PPFD - 100 micromol per square meter per second ≠ 100 micromol per square meter per second
09/2017
Light for crop growing is very complex, exact and specific to each goal. This field demands patience, constant study and expertise.
Let's take a situation where two different lights are installed to light plants under the same conditions. When we put a PARMETER under the fixtures we get identical readings, however the plants react differently to each light. How does this happen? What does this mean?
The explanation may be slightly confusing and I'll try to explain the different stages.
Stage 1 - Mix
A grow light supplies a specific spectrum. A spectrum is a combination of all the wavelengths that the fixture provides and different strengths of each.
The spectrum is built by using LEDs of different wavelengths which are combined in different proportions within the fixture.
For example: We may have a linear light fixture which includes repeating groups of 6 LEDS of 660 nanometers, 3
LEDs of 630 nanometers, 4 LEDs of 450 nanometers and 2 LEDs of 730 nanometers.
The graph below shows the combination of the different LEDs. This is the Mix.
Stage 2 - Light Efficacy
Light efficacy is the parameter that describes the amount of light that the light source or fixture provides for each unit of electricity that it uses. LEDs of different wavelengths have different efficacy (PPF/W).The light efficacy is dependent on wavelength, type of LED, series of LED and manufacturer. For example, in the PFL series that we offer, there is a 660 nanometer LED with light efficacy of 2.78 micromol per second for each watt of electricity and a 450 nanometer LED, from the same manufacturer, with a light efficacy of 1.83 micromol per second for each watt of electricity.
Stage 3 - Measurement
A PARMETER, which measure light strength, gives us one value, the PPFD - the photon density at the point of measurement.
Not all measuring instruments break down the spectrum and tell us how much PPFD we have from each wavelength. In many devices we get a reading of the intensity of the light fixture and its spectrum together.
Stage 4 - Simulation
If we take a light fixture with LEDs of 450 nanometers from the example in stage 2 and we use of number of LEDs necessary to give a reading of 100 micromol per second at a distance of 40 cm., then we take another fixture with LEDs of 630 nanometers from the example, we will need fewer LEDs to reach the same 100 micromol per second. The electric usage will be lower in the second fixture but the photon density will be the same.
What is definite is that the plant will not react the same way to the two fixtures, even though the photon density reading is identical.
From this, we understand that when we measure PPFD, the result is a certain Mix of LEDs with different light efficacies.
There is no point in just measuring PPFD alone.

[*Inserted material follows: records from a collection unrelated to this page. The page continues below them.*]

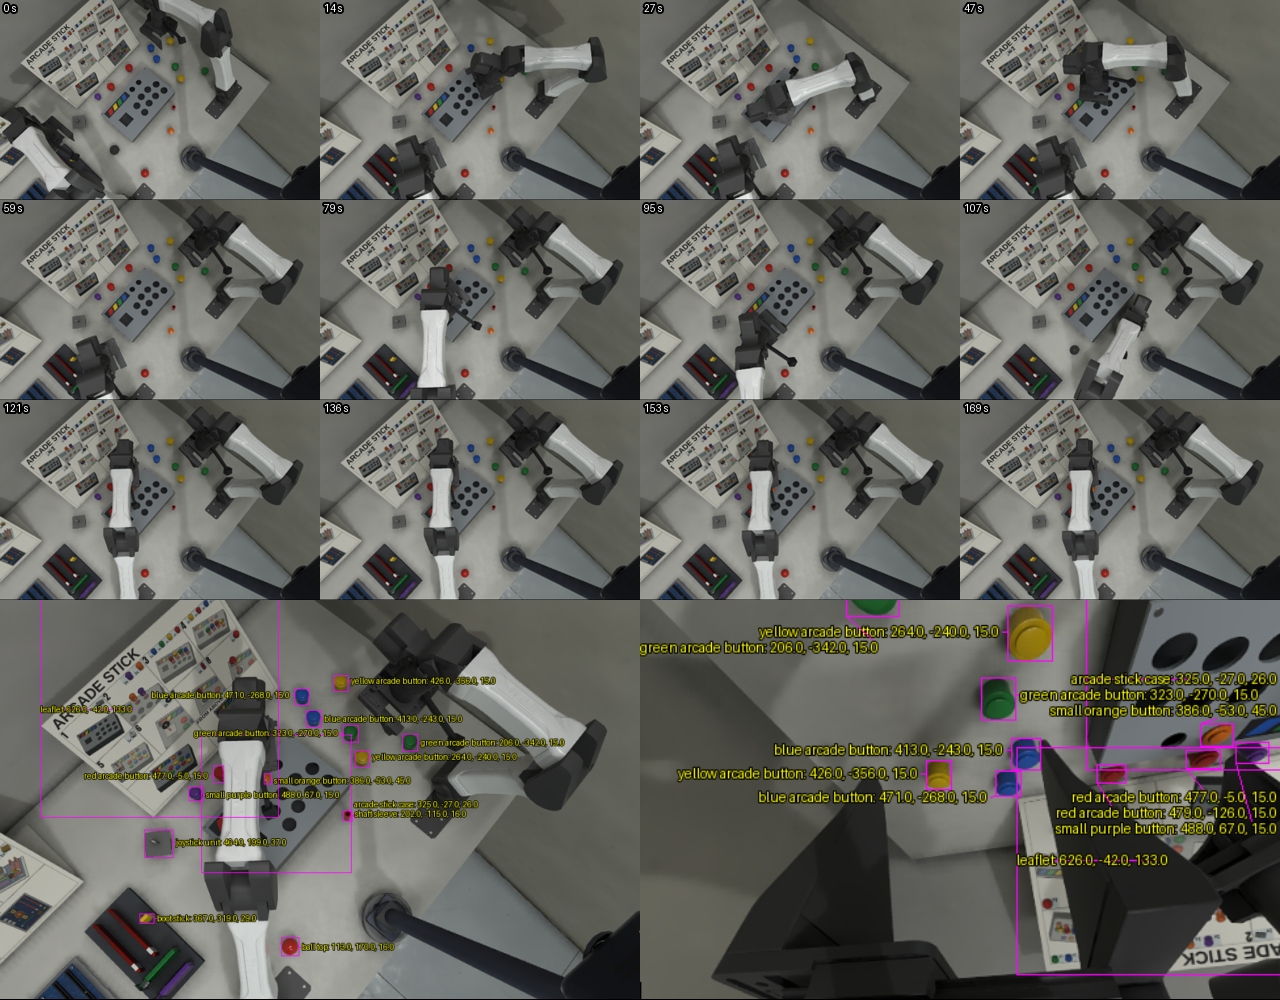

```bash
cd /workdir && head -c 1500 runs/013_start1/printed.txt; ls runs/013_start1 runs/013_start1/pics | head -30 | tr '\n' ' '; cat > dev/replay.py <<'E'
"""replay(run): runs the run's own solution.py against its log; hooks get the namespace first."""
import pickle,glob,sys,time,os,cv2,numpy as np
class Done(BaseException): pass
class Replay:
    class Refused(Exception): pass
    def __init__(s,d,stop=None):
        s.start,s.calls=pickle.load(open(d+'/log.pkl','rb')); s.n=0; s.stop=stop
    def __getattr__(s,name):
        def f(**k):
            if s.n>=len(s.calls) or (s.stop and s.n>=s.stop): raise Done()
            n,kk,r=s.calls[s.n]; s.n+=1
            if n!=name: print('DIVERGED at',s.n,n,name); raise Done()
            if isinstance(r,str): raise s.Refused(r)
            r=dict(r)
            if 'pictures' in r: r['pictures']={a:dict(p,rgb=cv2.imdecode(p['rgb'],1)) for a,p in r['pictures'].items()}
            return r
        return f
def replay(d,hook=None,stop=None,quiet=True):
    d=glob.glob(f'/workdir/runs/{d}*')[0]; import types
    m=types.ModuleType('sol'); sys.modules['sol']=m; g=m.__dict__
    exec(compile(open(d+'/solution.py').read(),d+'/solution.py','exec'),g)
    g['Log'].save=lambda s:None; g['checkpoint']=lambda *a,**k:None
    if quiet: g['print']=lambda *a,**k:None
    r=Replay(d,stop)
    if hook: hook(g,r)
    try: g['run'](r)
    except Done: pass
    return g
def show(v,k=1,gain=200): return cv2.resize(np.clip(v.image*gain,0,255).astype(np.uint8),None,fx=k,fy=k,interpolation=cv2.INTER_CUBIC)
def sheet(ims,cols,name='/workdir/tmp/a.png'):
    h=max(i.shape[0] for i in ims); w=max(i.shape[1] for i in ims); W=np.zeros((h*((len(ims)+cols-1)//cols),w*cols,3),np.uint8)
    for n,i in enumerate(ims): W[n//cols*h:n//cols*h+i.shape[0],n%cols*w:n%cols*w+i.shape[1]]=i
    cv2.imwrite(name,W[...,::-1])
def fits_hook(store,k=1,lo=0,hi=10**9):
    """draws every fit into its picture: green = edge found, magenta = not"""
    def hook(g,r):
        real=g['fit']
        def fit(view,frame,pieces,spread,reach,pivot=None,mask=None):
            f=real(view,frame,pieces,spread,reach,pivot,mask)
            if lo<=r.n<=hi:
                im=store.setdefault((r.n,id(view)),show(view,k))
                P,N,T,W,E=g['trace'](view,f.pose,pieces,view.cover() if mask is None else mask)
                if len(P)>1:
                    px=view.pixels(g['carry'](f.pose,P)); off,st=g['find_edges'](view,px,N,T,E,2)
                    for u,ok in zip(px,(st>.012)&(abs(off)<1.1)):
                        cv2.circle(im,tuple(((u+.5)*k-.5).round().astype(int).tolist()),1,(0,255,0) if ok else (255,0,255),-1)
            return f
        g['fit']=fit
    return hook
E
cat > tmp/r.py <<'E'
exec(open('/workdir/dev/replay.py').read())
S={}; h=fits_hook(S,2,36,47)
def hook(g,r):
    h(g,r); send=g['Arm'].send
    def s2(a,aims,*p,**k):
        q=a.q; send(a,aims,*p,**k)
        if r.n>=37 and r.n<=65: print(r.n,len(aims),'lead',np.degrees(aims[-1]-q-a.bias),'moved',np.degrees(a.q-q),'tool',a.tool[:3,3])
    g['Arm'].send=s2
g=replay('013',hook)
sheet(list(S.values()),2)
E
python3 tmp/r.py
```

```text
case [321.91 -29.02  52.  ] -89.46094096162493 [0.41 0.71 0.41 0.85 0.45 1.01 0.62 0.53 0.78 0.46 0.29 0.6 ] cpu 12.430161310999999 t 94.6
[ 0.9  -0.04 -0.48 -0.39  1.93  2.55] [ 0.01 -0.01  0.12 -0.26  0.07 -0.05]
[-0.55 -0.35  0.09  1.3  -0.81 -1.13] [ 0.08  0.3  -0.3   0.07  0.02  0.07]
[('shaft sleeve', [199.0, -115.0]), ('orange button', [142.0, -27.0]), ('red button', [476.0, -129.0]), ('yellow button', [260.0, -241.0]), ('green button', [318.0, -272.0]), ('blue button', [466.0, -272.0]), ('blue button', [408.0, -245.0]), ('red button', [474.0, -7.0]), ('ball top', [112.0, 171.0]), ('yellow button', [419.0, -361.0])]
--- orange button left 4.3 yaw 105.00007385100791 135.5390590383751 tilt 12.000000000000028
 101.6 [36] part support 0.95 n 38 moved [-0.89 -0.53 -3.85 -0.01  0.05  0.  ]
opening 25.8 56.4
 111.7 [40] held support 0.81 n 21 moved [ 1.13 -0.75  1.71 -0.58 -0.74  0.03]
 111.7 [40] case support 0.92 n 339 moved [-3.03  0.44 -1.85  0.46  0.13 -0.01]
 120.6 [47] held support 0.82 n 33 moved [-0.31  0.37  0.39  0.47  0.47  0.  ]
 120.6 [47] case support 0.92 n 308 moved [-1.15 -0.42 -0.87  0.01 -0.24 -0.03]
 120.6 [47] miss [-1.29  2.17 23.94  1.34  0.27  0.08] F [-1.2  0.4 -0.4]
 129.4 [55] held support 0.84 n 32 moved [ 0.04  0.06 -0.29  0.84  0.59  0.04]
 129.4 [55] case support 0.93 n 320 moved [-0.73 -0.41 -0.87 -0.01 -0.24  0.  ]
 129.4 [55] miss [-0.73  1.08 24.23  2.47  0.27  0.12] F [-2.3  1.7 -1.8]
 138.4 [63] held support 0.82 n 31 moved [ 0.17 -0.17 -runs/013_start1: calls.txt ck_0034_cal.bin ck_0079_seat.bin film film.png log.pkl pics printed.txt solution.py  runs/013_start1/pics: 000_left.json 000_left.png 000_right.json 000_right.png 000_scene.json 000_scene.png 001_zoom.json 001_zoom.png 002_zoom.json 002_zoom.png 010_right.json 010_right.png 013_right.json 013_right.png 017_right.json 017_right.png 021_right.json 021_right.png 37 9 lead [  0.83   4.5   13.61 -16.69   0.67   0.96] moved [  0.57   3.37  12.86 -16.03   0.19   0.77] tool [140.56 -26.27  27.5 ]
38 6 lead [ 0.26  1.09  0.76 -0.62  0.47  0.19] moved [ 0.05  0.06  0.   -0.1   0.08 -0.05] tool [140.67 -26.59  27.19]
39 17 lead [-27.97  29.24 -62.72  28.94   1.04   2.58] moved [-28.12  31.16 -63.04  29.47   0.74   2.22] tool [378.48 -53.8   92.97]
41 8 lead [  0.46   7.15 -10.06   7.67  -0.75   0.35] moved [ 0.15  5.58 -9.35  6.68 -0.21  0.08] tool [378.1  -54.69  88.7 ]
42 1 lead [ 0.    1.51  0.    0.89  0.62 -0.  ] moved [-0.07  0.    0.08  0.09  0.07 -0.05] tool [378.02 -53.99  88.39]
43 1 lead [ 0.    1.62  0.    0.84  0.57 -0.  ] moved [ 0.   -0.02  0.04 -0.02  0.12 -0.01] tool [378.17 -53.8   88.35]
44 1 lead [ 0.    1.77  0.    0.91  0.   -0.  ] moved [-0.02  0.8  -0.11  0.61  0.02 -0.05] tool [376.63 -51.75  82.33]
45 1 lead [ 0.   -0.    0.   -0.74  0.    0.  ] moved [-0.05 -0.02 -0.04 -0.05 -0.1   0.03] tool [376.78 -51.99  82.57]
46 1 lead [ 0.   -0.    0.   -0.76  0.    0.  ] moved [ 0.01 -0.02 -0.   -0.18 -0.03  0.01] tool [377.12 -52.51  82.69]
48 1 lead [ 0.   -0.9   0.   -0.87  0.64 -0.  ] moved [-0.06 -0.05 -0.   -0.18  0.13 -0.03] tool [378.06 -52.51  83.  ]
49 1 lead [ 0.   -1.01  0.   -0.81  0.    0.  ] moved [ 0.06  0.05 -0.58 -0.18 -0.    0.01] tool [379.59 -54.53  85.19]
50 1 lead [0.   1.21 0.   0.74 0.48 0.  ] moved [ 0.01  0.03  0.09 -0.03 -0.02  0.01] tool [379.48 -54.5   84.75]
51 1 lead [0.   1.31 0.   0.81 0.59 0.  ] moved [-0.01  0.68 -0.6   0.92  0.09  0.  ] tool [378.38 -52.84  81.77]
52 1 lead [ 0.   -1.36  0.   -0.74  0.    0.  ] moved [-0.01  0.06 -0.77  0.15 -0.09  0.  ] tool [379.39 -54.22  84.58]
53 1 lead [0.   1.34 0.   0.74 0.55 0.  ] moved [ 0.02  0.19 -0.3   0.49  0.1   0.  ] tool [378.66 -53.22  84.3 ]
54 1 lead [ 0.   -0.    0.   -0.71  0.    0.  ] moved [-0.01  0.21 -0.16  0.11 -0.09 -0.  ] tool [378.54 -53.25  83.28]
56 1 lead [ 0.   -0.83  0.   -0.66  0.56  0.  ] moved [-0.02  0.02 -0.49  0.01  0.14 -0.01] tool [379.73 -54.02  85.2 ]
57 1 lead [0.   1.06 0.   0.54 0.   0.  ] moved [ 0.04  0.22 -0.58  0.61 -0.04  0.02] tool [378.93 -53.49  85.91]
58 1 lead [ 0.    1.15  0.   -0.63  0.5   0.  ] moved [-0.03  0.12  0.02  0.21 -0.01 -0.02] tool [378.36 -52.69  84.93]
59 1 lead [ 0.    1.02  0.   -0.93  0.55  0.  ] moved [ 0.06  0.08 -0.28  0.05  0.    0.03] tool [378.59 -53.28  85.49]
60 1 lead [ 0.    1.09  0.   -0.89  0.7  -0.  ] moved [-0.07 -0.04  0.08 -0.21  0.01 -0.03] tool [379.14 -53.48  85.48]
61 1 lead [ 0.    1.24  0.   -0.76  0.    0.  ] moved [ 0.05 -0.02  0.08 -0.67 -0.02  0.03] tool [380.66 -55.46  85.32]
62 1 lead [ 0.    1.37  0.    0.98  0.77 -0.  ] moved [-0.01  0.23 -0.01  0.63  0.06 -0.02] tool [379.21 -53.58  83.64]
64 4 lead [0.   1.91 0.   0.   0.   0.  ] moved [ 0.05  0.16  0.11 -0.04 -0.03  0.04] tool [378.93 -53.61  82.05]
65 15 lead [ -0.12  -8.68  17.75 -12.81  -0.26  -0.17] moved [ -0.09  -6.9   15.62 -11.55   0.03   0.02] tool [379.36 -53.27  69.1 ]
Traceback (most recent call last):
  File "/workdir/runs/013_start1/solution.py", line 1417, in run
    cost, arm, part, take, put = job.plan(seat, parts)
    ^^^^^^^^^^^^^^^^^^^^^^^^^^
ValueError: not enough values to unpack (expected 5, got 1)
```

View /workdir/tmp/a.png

The photon density must be checked across the spectrum.
Stage 5 - What the plant wants
Each plant demands a certain photon density in a certain spectrum. This combination complicates things. Worldwide, plant research, experimentation and species development is being done on this subject. A head of lettuce, that we don't want to flower, needs a different spectrum from a strawberry plant that we want to fruit.
Now, what do I want to say?
ANY GROWER, ENTREPRENEUR, MANUFACTURER OR SUPPLIER WHO CHOOSES TO USE LEDS FOR GROWING NEEDS TO UNDERSTAND AND ASPIRE TO DEFINE THE PHOTON DENSITY REQUIRED TO ACHIEVE THE WANTED RESULT FROM THE PLANT.
Using photon density alone will not produce an effective result. The expertise and challenge is to define photon density in the specific spectrum, with a Mix of the specific wavelengths, which will then produce the optimum result in each plant. When we can accurately and reliably define each of these points, then we can grow and produce exactly what we want. The crop will reach the size, weight, color, taste, growth period and shelf life that the customer wants.
Lighting is a critical component in the success of INDOOR farming
It is the most expensive part of the whole system necessary for growing crops in this type of facility. Don’t compromise; experiment, compare options and work with a manufacturer or supplier who understands the language and the field. Only these suppliers will know how to advise, recommend and offer solutions for your needs.